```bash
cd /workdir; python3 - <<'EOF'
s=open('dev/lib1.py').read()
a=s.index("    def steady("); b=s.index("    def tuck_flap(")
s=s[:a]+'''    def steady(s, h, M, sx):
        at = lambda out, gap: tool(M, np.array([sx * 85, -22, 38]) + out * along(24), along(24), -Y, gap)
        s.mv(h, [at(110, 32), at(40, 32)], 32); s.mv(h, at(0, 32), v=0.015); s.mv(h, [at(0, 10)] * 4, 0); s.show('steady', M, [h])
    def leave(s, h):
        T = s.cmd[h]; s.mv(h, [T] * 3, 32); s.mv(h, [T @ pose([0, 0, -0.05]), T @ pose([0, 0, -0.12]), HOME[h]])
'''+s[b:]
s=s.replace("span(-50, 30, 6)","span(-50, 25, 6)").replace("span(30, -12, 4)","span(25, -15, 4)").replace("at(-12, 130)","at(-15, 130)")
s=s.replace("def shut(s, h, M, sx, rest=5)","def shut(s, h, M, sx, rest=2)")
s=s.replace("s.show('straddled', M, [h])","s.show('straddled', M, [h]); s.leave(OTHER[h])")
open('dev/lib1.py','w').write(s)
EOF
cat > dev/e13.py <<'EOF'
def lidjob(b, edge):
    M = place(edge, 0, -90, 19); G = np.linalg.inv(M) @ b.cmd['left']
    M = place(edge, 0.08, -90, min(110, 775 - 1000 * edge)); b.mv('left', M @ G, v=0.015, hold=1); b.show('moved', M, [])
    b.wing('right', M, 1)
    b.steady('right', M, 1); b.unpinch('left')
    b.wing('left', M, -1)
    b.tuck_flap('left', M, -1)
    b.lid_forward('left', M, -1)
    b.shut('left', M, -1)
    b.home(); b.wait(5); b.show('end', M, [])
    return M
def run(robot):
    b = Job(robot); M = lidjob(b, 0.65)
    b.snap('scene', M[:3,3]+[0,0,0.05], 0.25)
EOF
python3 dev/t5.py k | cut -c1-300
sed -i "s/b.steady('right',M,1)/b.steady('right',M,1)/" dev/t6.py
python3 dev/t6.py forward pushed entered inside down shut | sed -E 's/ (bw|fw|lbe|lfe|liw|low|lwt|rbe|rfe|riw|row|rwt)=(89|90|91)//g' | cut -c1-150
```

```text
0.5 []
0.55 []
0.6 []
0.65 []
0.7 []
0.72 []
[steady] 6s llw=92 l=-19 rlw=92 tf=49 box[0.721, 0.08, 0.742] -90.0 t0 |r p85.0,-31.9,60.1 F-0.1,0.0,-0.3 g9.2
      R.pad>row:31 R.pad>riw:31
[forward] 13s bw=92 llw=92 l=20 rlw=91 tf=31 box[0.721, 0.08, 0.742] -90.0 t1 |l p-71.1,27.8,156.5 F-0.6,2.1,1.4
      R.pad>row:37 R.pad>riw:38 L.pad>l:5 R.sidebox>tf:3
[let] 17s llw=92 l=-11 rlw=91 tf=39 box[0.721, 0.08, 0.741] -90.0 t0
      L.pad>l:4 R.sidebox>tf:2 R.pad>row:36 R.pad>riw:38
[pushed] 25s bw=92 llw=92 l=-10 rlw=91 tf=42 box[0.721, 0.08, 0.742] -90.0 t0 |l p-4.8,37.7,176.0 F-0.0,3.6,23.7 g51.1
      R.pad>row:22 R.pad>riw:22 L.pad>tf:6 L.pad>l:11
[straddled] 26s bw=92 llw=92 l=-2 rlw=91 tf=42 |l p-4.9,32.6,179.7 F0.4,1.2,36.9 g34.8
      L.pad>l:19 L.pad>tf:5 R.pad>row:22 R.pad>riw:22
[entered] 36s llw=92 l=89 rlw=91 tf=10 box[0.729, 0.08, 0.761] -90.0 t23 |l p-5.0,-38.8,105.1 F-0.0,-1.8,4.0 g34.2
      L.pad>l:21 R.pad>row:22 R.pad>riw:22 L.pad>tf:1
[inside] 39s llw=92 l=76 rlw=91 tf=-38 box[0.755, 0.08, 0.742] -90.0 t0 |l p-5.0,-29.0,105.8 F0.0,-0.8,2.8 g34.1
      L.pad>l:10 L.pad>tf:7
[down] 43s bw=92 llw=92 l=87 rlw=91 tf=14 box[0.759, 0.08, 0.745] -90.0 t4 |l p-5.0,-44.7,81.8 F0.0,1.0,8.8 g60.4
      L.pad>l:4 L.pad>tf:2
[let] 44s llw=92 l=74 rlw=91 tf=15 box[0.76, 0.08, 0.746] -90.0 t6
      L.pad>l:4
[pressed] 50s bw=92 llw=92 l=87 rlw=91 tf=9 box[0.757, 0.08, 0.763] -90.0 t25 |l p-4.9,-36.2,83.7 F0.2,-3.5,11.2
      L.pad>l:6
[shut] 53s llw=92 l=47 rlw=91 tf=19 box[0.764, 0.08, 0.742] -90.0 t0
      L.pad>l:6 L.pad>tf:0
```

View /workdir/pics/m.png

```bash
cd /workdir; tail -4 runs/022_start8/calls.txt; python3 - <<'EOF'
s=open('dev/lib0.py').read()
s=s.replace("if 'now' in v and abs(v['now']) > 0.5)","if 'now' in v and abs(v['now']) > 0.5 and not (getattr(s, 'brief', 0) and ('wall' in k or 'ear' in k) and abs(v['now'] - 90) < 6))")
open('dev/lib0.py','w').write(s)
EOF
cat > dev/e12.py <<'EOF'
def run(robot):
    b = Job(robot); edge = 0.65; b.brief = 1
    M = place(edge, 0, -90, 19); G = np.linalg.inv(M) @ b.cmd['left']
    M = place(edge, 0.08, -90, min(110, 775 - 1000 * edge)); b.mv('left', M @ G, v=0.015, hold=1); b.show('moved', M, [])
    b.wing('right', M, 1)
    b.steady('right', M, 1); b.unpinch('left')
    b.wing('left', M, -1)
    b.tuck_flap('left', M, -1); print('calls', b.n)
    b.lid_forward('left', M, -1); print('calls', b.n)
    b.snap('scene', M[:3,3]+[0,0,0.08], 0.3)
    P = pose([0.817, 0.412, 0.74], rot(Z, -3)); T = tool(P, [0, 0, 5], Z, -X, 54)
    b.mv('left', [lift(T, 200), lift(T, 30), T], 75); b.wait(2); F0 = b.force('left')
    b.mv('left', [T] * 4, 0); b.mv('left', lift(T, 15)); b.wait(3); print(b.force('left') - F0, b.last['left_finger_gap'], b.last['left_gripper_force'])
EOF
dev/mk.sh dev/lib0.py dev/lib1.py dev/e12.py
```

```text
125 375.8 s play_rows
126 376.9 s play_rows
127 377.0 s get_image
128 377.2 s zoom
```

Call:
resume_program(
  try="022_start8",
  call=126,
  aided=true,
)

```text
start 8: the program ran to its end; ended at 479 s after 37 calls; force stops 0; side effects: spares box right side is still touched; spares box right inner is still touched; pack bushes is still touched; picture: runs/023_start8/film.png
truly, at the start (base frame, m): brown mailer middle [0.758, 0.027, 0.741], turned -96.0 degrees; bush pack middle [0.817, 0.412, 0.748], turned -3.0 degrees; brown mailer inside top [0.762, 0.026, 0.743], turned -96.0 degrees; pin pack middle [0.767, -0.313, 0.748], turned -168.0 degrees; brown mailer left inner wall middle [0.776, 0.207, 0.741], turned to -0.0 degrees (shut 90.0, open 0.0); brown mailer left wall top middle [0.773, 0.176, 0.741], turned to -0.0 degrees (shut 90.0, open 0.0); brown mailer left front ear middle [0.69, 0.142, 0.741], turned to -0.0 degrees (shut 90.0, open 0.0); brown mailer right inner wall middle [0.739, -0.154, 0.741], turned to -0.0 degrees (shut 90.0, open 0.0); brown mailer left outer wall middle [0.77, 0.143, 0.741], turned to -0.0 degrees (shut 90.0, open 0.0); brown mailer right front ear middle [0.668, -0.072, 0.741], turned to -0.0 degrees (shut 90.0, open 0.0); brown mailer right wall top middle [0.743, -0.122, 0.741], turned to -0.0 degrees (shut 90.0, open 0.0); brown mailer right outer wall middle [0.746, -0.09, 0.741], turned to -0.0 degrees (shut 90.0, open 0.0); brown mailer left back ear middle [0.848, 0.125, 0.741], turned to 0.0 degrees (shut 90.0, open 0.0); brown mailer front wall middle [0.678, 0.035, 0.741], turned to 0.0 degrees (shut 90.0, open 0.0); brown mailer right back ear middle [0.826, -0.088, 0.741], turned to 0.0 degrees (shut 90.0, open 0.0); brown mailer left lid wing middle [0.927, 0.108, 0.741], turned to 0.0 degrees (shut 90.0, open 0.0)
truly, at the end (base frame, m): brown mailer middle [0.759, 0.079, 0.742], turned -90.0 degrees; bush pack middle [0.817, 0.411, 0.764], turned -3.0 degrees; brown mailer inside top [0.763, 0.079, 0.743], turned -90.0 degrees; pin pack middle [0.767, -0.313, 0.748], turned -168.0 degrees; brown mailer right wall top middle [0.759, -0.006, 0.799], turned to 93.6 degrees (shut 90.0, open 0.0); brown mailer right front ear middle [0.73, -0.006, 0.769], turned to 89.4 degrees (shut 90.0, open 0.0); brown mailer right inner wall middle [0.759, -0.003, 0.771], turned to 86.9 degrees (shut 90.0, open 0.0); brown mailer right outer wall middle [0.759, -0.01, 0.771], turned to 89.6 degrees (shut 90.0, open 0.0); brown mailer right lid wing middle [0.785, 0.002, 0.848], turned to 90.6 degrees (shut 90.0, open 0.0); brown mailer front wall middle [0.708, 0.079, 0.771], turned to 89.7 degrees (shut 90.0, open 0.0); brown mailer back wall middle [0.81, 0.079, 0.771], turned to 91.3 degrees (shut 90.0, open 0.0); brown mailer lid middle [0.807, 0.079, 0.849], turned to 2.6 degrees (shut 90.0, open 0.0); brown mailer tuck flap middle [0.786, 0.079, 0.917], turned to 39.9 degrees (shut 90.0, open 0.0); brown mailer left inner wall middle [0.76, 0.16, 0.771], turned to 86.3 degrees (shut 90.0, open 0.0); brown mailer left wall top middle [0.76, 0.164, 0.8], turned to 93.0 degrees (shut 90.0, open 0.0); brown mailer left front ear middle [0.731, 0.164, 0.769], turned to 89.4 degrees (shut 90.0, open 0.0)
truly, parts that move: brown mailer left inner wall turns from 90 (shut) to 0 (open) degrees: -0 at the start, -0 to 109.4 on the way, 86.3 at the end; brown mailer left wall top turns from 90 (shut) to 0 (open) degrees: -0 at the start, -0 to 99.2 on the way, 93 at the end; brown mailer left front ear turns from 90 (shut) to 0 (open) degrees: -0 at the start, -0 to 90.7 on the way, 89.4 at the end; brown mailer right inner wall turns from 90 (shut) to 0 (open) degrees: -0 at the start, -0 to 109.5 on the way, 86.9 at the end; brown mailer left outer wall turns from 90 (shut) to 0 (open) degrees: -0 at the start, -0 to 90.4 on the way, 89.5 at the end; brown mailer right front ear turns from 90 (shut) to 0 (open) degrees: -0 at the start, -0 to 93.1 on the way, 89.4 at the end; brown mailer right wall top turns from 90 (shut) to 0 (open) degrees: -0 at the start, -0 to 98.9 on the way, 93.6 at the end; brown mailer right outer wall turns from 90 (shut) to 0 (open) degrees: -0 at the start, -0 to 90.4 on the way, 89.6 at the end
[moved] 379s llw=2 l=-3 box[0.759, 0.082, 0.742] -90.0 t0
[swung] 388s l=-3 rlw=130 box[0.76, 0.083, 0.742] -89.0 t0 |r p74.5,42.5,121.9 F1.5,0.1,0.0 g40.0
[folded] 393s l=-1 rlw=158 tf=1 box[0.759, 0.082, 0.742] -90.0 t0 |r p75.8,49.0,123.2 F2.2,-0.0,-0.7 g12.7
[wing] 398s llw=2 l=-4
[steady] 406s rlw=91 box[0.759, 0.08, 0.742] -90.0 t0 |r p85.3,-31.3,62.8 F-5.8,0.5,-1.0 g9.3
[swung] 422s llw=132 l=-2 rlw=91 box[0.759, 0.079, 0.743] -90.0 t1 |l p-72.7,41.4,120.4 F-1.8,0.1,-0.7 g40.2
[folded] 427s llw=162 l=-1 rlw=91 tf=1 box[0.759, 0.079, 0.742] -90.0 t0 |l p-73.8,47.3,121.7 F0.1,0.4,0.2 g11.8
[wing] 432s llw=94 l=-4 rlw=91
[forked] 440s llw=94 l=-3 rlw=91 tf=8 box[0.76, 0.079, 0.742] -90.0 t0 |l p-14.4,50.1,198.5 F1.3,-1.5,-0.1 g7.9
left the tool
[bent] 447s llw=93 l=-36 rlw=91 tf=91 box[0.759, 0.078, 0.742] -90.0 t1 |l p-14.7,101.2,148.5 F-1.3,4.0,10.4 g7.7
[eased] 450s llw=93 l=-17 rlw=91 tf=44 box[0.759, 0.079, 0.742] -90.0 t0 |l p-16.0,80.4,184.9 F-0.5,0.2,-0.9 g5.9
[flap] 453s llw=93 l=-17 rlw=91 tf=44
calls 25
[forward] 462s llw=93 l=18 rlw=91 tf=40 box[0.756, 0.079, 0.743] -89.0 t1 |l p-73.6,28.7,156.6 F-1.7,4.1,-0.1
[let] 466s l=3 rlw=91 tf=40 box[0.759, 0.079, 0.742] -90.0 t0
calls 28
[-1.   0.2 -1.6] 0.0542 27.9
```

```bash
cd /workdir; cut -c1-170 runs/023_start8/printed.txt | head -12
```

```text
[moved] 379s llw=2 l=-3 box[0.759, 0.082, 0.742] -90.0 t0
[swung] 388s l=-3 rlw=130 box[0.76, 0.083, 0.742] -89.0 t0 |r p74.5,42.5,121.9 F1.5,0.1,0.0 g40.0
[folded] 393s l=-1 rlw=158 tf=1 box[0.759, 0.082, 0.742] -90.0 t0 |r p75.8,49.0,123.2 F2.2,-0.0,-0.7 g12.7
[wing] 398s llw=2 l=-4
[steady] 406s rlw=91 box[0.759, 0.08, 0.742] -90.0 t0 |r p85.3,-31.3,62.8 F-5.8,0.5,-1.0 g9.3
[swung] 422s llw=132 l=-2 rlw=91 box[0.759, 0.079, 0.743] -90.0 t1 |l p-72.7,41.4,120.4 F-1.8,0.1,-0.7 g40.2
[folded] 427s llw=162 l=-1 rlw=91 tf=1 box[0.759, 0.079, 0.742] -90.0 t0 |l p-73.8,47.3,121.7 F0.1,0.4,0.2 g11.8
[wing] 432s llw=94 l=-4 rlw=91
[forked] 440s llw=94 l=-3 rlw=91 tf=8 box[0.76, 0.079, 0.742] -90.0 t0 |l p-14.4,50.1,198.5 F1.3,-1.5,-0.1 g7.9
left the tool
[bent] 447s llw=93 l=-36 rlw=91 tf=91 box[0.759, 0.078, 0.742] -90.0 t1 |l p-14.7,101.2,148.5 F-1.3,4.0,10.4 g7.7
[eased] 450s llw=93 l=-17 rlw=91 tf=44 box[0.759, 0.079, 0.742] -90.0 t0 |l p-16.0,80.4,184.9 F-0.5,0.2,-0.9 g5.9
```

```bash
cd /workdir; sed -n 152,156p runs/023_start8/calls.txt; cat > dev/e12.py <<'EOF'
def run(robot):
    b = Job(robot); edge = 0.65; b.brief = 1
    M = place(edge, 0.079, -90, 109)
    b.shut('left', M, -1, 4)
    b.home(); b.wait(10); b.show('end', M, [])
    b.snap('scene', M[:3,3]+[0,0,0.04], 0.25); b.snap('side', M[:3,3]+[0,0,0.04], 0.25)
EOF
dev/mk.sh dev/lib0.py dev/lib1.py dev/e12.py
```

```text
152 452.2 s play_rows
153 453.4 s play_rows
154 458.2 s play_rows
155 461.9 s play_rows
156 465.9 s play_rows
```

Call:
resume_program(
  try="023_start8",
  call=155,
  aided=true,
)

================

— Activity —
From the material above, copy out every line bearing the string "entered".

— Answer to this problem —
python3 dev/t6.py forward pushed entered inside down shut | sed -E 's/ (bw|fw|lbe|lfe|liw|low|lwt|rbe|rfe|riw|row|rwt)=(89|90|91)//g' | cut -c1-150
[entered] 36s llw=92 l=89 rlw=91 tf=10 box[0.729, 0.08, 0.761] -90.0 t23 |l p-5.0,-38.8,105.1 F-0.0,-1.8,4.0 g34.2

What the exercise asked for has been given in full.